Actually, Don’t Pick Me.

Pick me! Choose me! Love me! We’ve all experienced that uncomfortable energy when women compete for male validation, as if we’re all auditioning for the same role in a rom-com. (I also have beef with most rom-coms, but that’s a blog post for another day.)

The phenomenon of “pick-me” energy is a hot topic, with many people voicing their grievances about women who seek this validation. Ironically, while the intent is often to enlighten, these discussions can sometimes feel contradictory and generally miss the bigger picture. “Pick-me” energy is a nuanced issue deserving of compassionate examination. It’s not just about calling out behaviors; it’s about understanding why we fall into these patterns and offering ourselves—and others—a little more grace.

To illustrate the pick-me impulse, picture yourself at a party. There’s that one girl across the room, effortlessly making everyone laugh. Suddenly, you feel like you’re in a race, like you have to be funnier, cuter, or more interesting just to get noticed. Before you know it, you’re throwing out self-deprecating jokes and turning up the charm, hoping someone—anyone—picks you.

But let’s be honest—that energy is coming from a place of insecurity. It’s not your authentic self shining through; it’s that little voice inside that’s convinced there’s only so much space for love and attention, so you’d better fight for it. And when you’re stuck in “pick-me” mode, it’s like you’re auditioning for a part that doesn’t exist, chasing approval instead of simply showing up as yourself. People can sense that neediness, and it rarely leads to the genuine connection you’re hoping for.
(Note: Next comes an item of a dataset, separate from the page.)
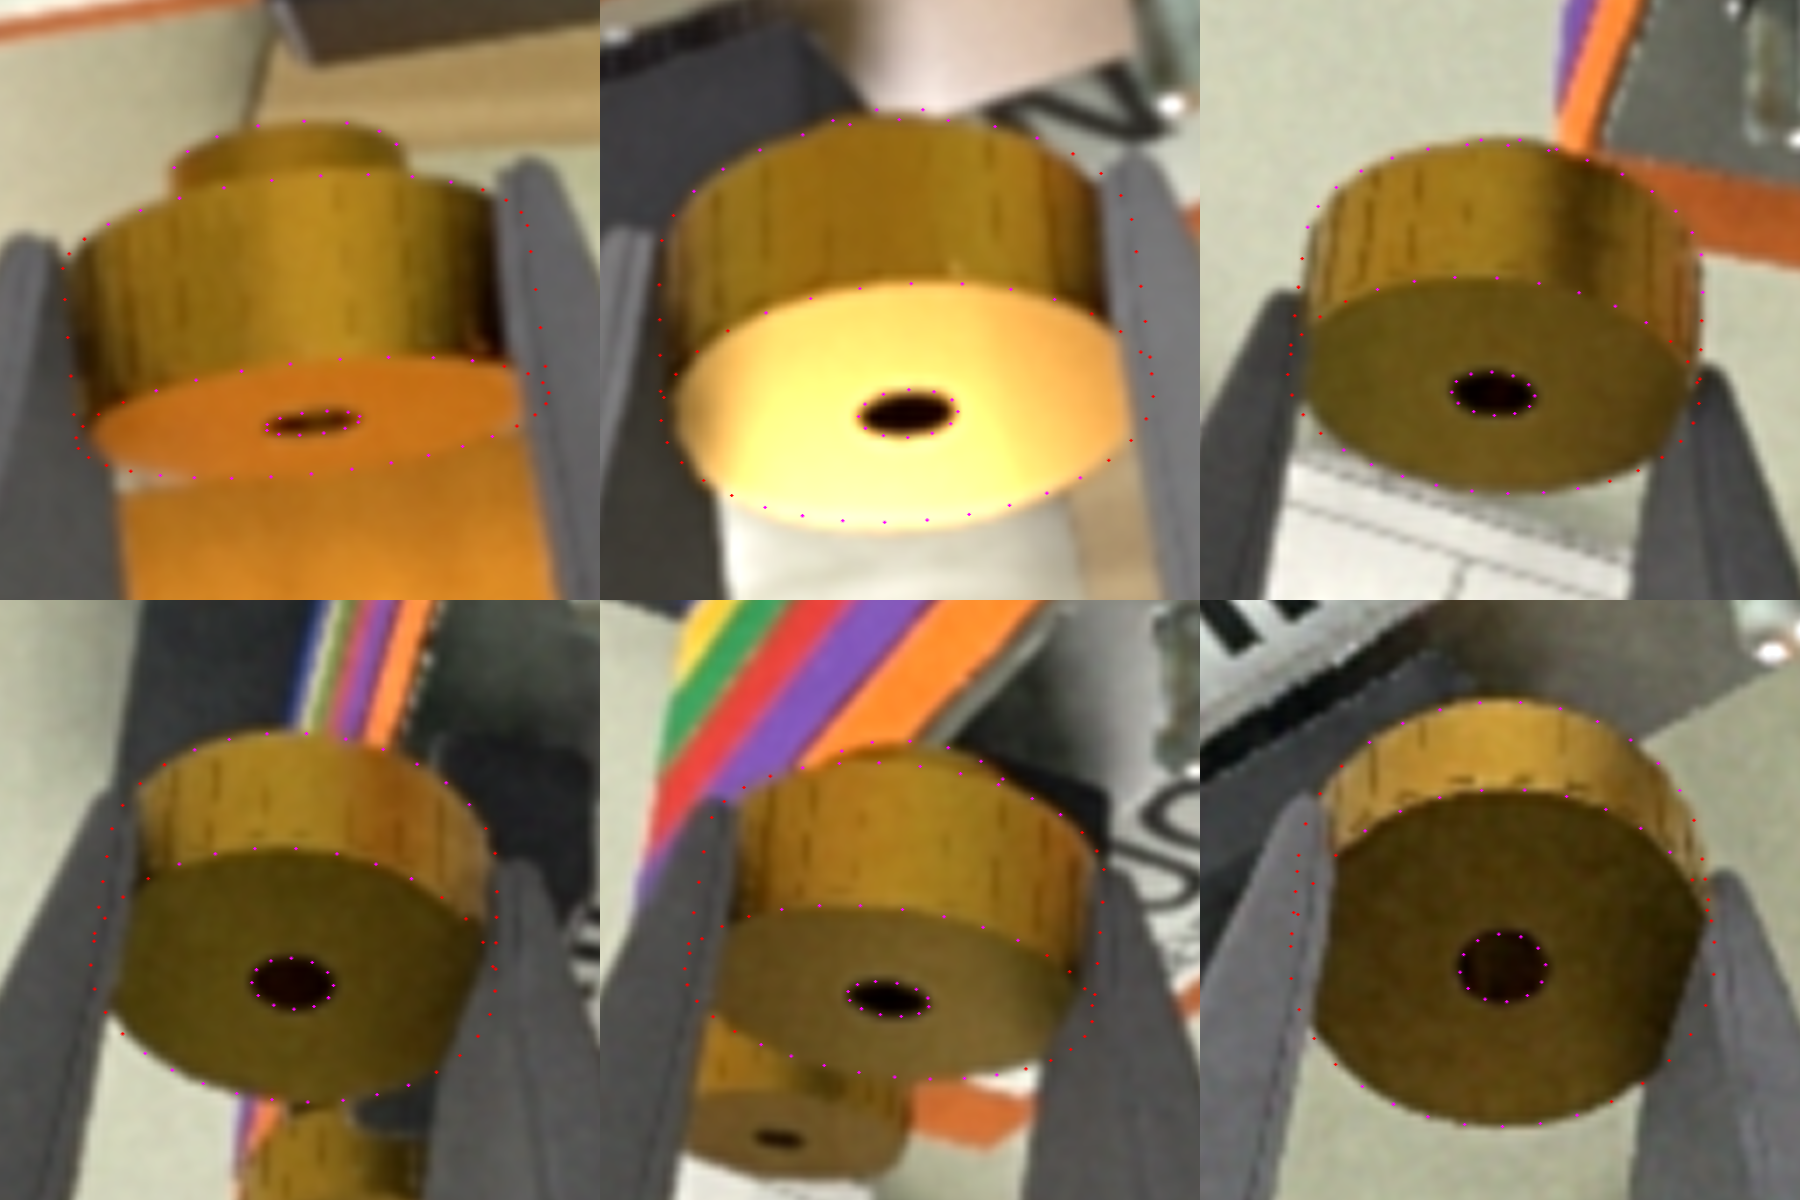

Reflecting on my own moments of “pick-me” behavior, it’s easy to fall into a spiral of shame. But here’s the thing: we’re all learning. Instead of beating ourselves up over it, why not look at these experiences as part of our growth? It’s okay if you’ve been there. What matters is that you’re here now, working toward something better—toward being more you. This self-acceptance allows us to move forward with compassion and a commitment to authenticity.

Setting boundaries is essential in this journey. Reflecting on whether something aligns with your values empowers you to be more resolute in your convictions, making you less likely to fall into the “pick-me” impulse. Ask yourself: Does this situation align with who I am? Is this relationship nurturing or draining? By taking these moments to reflect, you reinforce your own standards, making it easier to stand firm when you encounter the pressure to seek validation. Establishing clear boundaries is a radical act of self-love, reminding you that your feelings and needs are valid.

Living in “pick-me” mode comes with personal costs. This behavior can manifest as constantly putting others’ needs before your own or feeling inferior when you don’t receive the attention you crave. At first, it might seem harmless, but over time, it can erode your self-esteem. Seeking validation often leaves you feeling empty and unfulfilled. Ultimately, your worth isn’t tied to someone else’s choices. When you embrace your authentic self, the right people will naturally gravitate toward you. 

Another game-changer? Decentering men. And no, I don’t mean ignoring or dismissing the men in your life—I mean not placing your worth in their hands. When you stop looking for validation from them, you can finally start seeing yourself as the main character in your own story. Focus on your passions, your friendships, and the things that light you up. 

This shift doesn’t just help you. It disrupts those tired, old narratives that tell us women have to compete for attention. It challenges the idea that men are the gatekeepers of our worth. When we, as women, stop trying to outshine each other for male approval, we open the door to deeper, more authentic relationships—both with ourselves and others.

It’s also worth mentioning that “pick-me” energy doesn’t only hurt women. It traps men, too, reinforcing the pressure they feel to measure their value by how many women are vying for their attention. It’s an outdated, unhealthy dynamic for everyone involved. By choosing authenticity, we can create a space where we’re all free to just be ourselves—no performances, no competing, no “picking.”

Breaking free from “pick-me” energy isn’t just a relief; it’s liberating. When you stop chasing validation, you stop carrying the weight of others’ expectations. You start trusting your own voice. Conversations become more fulfilling because you’re not trying to prove anything. You’re just showing up as you—and that’s more than enough.

So, how do you break free from “pick-me” energy? It’s different for everyone, but a good place to start is by reconnecting with yourself. What do you love about you? What makes you feel alive? Write it down if that helps. Practice setting boundaries and honoring your own needs. Surround yourself with people who celebrate the real you. And, as cheesy as it sounds, remind yourself daily that you are worthy of love, respect, and joy—just as you are.

Next time you catch yourself slipping into that old pattern, stop and take a breath. Remind yourself that you don’t need to compete for anyone’s attention. The right people will see you, appreciate you, and choose you—not because you’re performing for them, but because they’re drawn to the real you. Embrace that truth, and you’ll find that the spotlight isn’t something to compete for; it’s a place you naturally inhabit when you’re true to yourself.